The government clearly hoped that with the implementation of the intensity rule the workers would have an incentive to move out of seasonal industries and regions. I question whether the rationale of seasonal workers receiving lower benefits has moved anyone out of seasonal work altogether. While some may have moved out of seasonal work, no doubt there are others who have moved in simply to take their place.

Why has the implementation of the intensity rule not changed the number of seasonal workers? Simply put, most seasonal workers state that they have few employment options outside their current seasonal jobs. According to the 1998 monitoring report, the intensity rule did not appear to be an incentive to look for non-seasonal work.
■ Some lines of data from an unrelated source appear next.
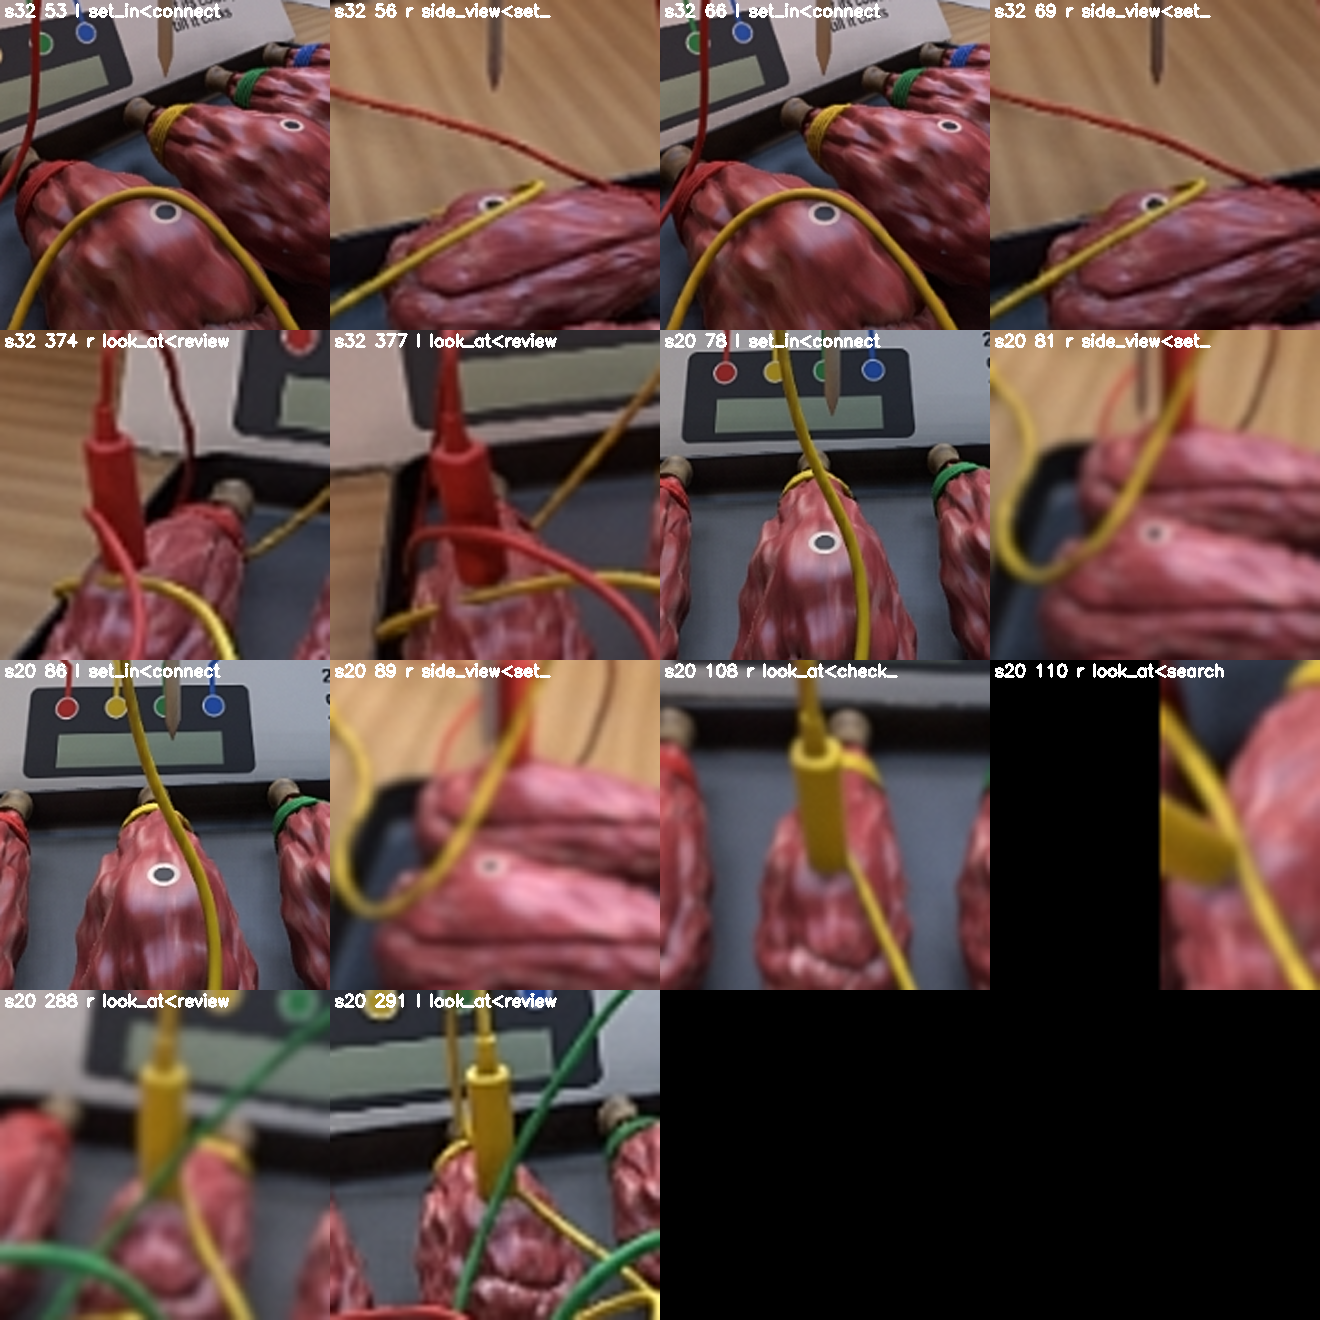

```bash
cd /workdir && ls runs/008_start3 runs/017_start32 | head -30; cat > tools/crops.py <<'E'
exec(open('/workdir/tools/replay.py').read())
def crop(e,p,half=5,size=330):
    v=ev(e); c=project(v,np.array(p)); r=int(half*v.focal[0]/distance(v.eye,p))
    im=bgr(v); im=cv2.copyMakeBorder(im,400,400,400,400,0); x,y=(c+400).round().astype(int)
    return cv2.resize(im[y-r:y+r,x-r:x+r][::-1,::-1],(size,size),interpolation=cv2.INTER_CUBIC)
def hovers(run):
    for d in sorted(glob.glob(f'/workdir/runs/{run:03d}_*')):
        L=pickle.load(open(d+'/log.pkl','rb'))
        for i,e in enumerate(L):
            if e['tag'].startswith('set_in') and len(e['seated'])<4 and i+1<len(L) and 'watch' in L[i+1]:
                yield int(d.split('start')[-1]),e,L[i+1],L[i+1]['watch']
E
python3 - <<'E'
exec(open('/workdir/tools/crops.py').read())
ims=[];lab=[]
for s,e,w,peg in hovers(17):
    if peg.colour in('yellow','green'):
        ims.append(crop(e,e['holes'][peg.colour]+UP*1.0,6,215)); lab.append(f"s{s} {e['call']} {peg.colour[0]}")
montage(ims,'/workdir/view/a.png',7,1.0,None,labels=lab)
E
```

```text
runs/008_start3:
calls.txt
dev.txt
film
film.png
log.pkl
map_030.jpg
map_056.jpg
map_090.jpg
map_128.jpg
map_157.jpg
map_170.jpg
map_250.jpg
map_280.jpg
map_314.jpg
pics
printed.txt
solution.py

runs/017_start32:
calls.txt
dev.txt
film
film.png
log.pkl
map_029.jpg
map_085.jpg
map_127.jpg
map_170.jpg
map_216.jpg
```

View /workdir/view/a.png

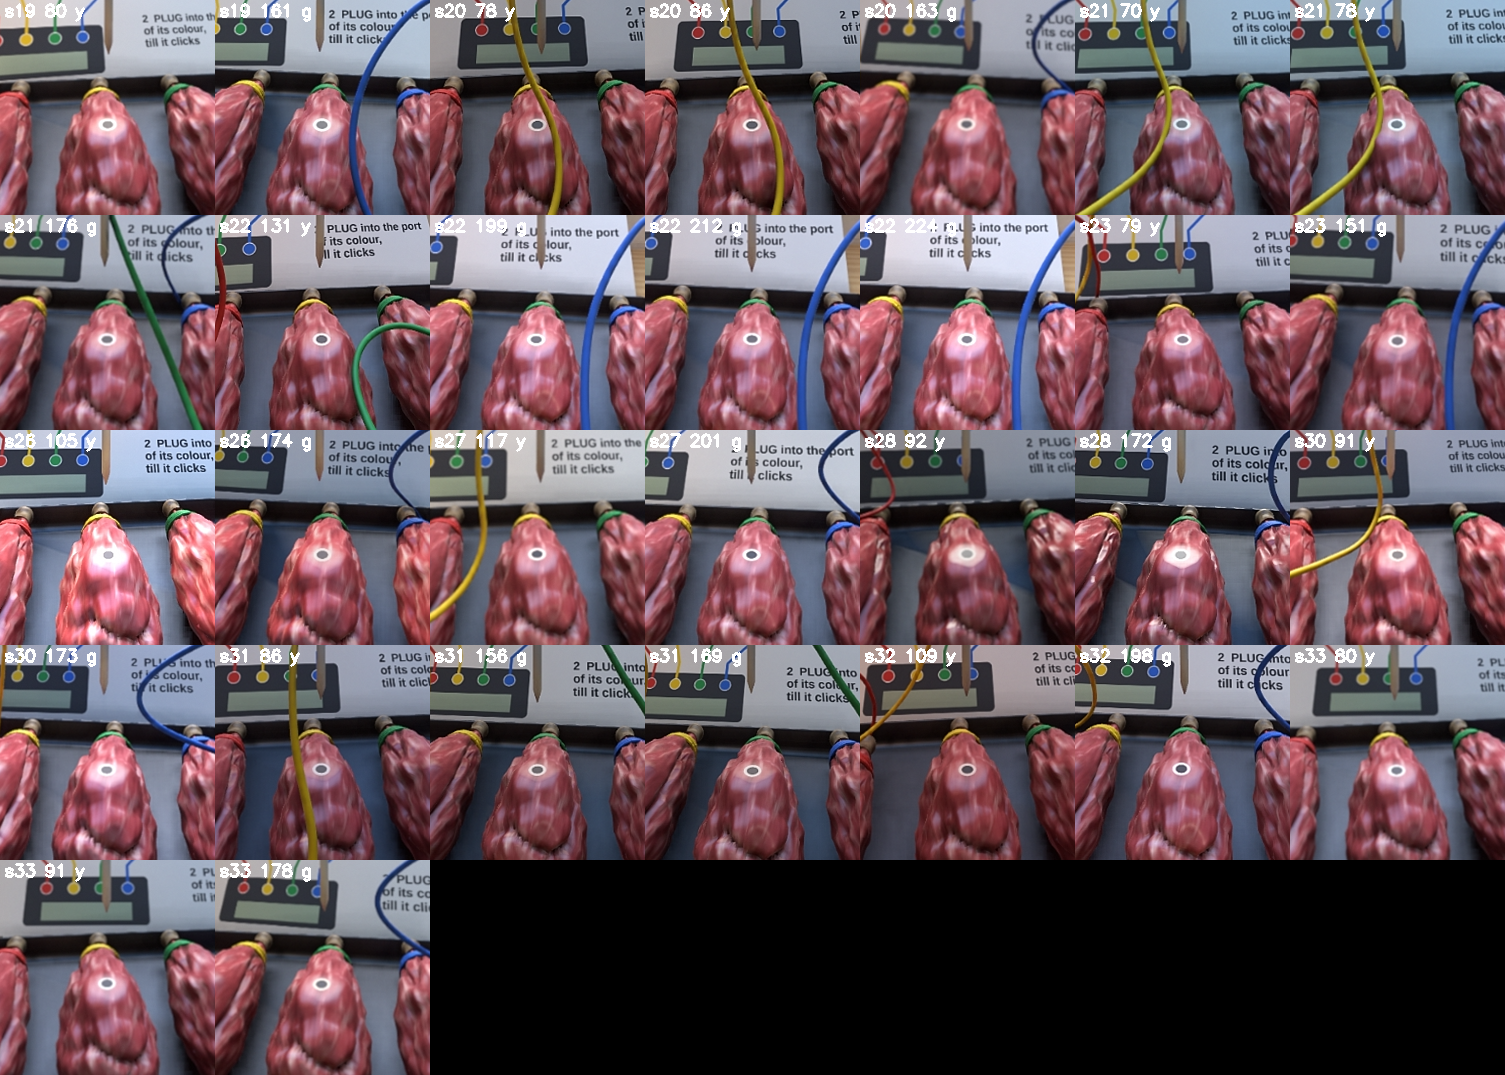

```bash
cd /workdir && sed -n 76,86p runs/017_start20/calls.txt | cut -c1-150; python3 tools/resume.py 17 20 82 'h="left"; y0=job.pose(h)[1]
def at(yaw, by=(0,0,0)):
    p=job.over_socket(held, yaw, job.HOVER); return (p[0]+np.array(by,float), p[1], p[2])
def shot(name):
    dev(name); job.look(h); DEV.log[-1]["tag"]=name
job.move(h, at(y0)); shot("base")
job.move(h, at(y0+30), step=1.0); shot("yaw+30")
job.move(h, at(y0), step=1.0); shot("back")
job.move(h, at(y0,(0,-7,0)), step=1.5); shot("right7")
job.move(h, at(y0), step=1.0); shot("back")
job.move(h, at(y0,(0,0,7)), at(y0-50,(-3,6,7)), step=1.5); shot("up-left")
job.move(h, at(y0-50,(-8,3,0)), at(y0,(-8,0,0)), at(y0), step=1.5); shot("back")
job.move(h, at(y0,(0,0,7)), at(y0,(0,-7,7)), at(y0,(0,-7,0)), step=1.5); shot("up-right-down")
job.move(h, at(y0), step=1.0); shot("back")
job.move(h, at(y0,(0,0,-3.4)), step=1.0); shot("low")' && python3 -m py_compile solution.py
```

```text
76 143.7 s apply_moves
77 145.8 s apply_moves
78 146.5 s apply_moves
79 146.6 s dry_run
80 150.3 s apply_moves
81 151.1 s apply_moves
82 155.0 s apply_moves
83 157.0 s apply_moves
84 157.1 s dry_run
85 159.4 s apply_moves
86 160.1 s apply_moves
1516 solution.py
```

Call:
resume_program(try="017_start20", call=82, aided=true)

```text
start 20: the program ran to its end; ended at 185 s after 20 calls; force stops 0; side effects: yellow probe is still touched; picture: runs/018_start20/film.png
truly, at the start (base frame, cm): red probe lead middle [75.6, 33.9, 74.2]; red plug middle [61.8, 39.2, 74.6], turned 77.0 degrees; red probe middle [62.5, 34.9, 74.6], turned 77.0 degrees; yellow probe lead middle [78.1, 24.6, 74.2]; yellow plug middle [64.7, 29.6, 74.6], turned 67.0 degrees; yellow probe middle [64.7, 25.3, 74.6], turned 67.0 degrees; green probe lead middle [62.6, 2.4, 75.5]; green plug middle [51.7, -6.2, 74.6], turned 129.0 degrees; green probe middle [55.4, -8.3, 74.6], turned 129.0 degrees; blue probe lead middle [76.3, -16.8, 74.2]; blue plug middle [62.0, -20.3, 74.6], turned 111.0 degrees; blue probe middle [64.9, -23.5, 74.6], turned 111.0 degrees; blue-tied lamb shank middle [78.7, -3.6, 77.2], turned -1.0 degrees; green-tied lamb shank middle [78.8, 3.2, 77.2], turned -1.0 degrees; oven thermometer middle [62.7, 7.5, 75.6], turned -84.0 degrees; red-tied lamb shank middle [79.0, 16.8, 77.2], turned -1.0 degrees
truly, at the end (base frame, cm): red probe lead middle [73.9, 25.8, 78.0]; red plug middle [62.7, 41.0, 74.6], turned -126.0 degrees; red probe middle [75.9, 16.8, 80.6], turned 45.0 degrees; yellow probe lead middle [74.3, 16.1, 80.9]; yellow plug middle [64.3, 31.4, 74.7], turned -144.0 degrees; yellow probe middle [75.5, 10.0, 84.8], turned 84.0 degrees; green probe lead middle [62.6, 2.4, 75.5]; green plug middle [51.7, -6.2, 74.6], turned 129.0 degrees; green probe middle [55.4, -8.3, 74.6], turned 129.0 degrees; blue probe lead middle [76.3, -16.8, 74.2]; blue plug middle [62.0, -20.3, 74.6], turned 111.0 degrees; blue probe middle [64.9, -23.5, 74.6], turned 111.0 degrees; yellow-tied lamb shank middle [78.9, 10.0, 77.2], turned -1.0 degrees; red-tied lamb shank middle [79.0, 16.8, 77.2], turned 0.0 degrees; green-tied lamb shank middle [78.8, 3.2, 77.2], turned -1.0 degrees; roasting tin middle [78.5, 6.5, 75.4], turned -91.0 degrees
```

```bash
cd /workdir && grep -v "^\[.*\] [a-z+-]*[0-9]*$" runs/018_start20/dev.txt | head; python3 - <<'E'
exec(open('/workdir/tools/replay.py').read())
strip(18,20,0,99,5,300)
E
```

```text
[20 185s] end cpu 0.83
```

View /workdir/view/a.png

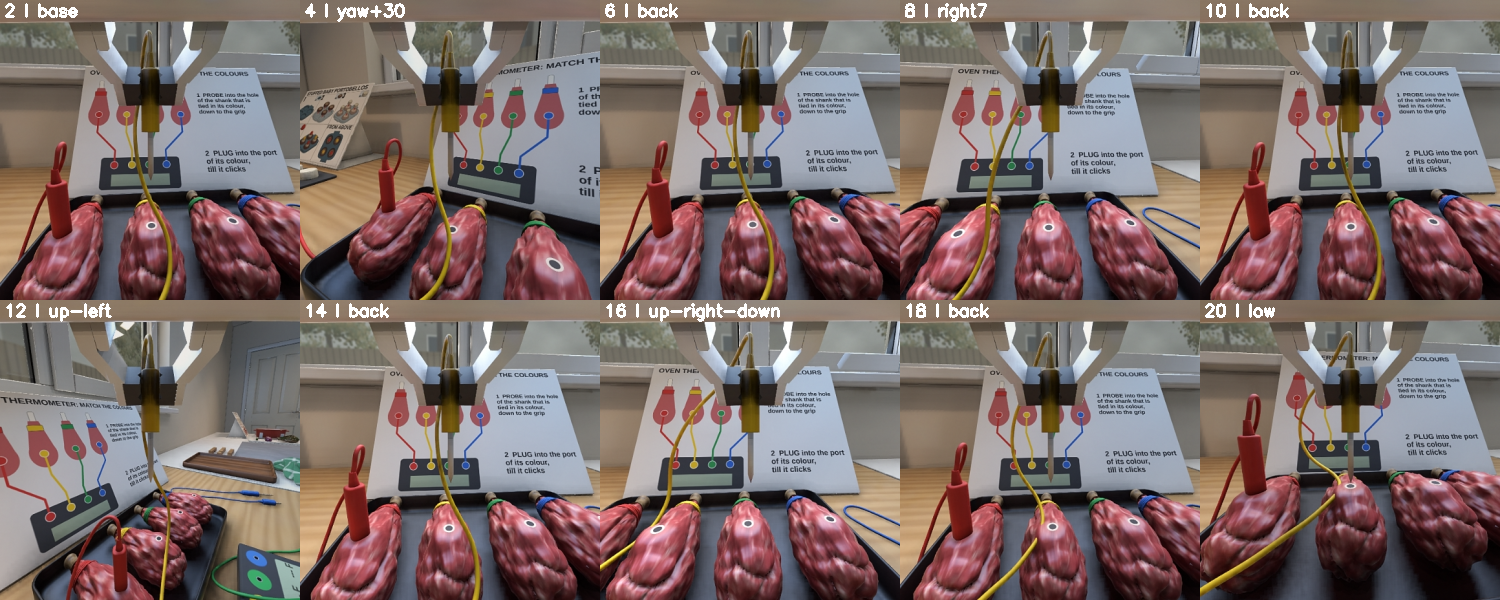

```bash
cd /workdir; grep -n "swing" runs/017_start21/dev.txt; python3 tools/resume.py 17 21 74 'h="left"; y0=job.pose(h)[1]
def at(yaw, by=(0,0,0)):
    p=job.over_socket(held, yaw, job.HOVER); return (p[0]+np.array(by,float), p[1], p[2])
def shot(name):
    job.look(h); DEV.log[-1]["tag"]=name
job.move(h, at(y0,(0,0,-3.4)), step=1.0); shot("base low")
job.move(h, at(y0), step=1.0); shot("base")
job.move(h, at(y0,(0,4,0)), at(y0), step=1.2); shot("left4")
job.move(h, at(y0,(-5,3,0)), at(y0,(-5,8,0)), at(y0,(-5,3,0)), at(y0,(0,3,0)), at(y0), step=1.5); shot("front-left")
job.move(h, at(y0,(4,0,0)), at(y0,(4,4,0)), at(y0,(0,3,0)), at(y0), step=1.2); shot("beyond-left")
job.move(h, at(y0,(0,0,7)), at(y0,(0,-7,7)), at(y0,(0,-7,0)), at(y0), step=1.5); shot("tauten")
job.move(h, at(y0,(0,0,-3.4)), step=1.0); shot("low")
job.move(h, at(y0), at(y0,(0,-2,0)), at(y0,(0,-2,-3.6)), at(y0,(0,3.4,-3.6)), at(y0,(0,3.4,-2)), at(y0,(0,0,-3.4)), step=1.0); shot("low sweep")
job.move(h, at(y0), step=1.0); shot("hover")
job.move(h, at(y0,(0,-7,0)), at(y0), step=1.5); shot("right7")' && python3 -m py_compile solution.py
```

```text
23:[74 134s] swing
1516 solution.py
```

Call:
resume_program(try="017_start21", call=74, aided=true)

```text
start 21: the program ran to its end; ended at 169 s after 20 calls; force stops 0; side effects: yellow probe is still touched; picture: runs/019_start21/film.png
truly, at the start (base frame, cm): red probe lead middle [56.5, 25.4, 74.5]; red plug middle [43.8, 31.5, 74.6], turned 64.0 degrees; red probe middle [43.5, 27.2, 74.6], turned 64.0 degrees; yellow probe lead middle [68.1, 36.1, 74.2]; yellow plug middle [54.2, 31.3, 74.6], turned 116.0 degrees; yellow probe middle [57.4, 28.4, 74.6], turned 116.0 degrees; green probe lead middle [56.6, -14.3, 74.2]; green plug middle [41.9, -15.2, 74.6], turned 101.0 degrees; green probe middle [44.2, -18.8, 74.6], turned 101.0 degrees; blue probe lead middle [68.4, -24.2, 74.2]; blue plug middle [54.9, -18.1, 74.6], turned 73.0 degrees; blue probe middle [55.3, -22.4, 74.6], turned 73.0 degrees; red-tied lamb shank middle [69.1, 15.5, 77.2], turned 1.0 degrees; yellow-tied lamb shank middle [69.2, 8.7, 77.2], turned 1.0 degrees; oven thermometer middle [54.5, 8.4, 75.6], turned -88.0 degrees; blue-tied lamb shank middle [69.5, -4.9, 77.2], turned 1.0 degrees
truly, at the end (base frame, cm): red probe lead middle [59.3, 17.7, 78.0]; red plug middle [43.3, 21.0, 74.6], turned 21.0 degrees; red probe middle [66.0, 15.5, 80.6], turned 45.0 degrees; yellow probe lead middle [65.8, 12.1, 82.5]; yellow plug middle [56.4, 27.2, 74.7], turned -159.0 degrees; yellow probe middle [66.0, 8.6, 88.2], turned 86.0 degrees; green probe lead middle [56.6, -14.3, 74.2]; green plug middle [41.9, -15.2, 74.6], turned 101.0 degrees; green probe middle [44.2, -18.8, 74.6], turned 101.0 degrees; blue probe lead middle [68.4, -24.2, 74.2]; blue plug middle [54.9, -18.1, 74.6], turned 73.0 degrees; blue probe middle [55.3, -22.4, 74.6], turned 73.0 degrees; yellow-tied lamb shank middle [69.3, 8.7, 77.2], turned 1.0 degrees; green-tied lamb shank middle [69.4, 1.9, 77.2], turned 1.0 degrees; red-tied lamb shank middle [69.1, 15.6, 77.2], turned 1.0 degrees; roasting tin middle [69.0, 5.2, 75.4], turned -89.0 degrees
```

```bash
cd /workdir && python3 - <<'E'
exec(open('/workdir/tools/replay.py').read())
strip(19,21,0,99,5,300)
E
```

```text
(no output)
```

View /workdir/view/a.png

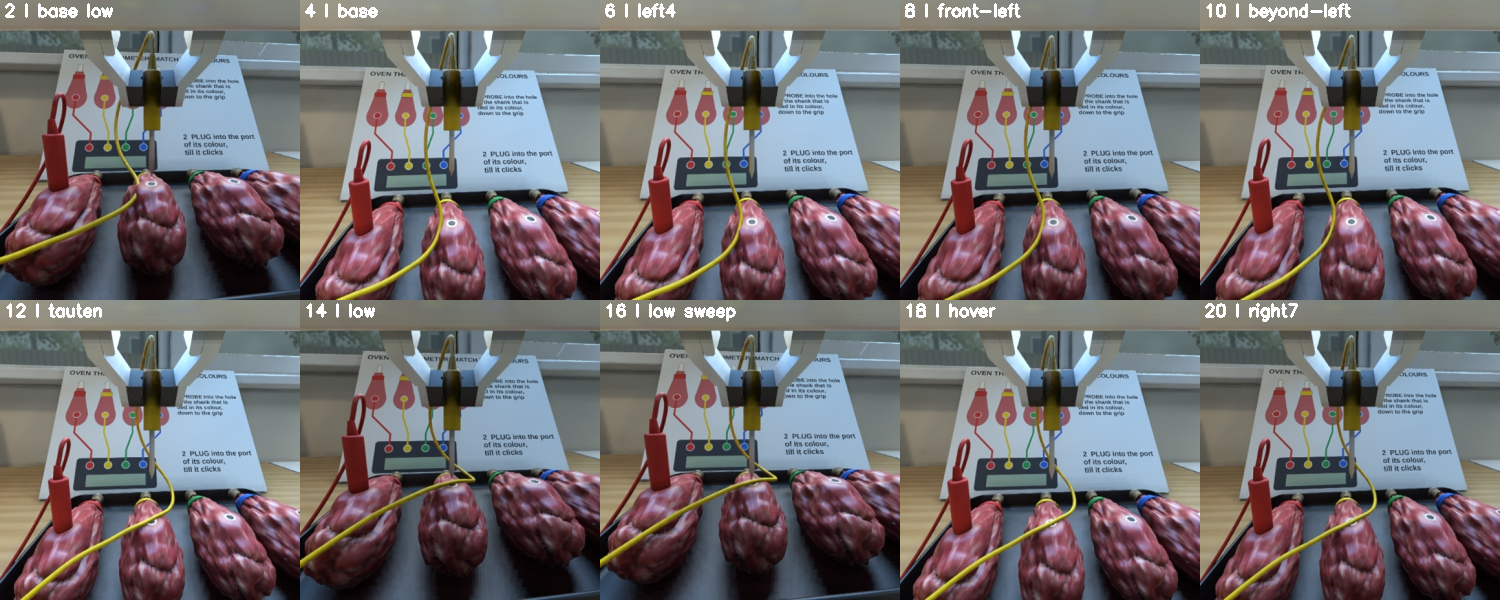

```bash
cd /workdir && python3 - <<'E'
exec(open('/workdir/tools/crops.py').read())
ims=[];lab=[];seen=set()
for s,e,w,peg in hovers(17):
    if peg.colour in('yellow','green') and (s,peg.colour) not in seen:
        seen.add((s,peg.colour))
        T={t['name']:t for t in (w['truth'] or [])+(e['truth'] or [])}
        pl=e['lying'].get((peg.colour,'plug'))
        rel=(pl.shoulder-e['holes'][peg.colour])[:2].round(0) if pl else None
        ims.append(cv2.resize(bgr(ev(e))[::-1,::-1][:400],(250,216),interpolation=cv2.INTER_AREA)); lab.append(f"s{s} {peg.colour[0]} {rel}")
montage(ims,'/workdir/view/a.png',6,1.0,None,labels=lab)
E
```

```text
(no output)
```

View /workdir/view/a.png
As part of an intensive review of EI legislation we must begin by looking at what was the original intent of employment insurance. If employment insurance was intended to protect workers against the risk of temporary, involuntary unemployment, we must ask ourselves whether the program is working. If it is not working, what are the options to fix the system? Should companies that hire primarily seasonal workers be assessed higher premiums? Does this place an unfair burden on some businesses but not on others?

With regard to seasonal workers, is it not a matter of risk that they will be unemployed? They already know that when they begin. Seasonal work clearly has different factors affecting it than full time work. Some of those factors may be due to the size of the crop or the length of the season.

Let us be clear in this debate. I believe that Motion No. 222, as originally struck, may prove to stifle any efforts to find real solutions in the debate over seasonal EI recipients.

There are markets that are and will remain seasonal and they should not be unduly penalized. There are other markets that would appear to be taking advantage of the current legislation and, of course, this is not right either.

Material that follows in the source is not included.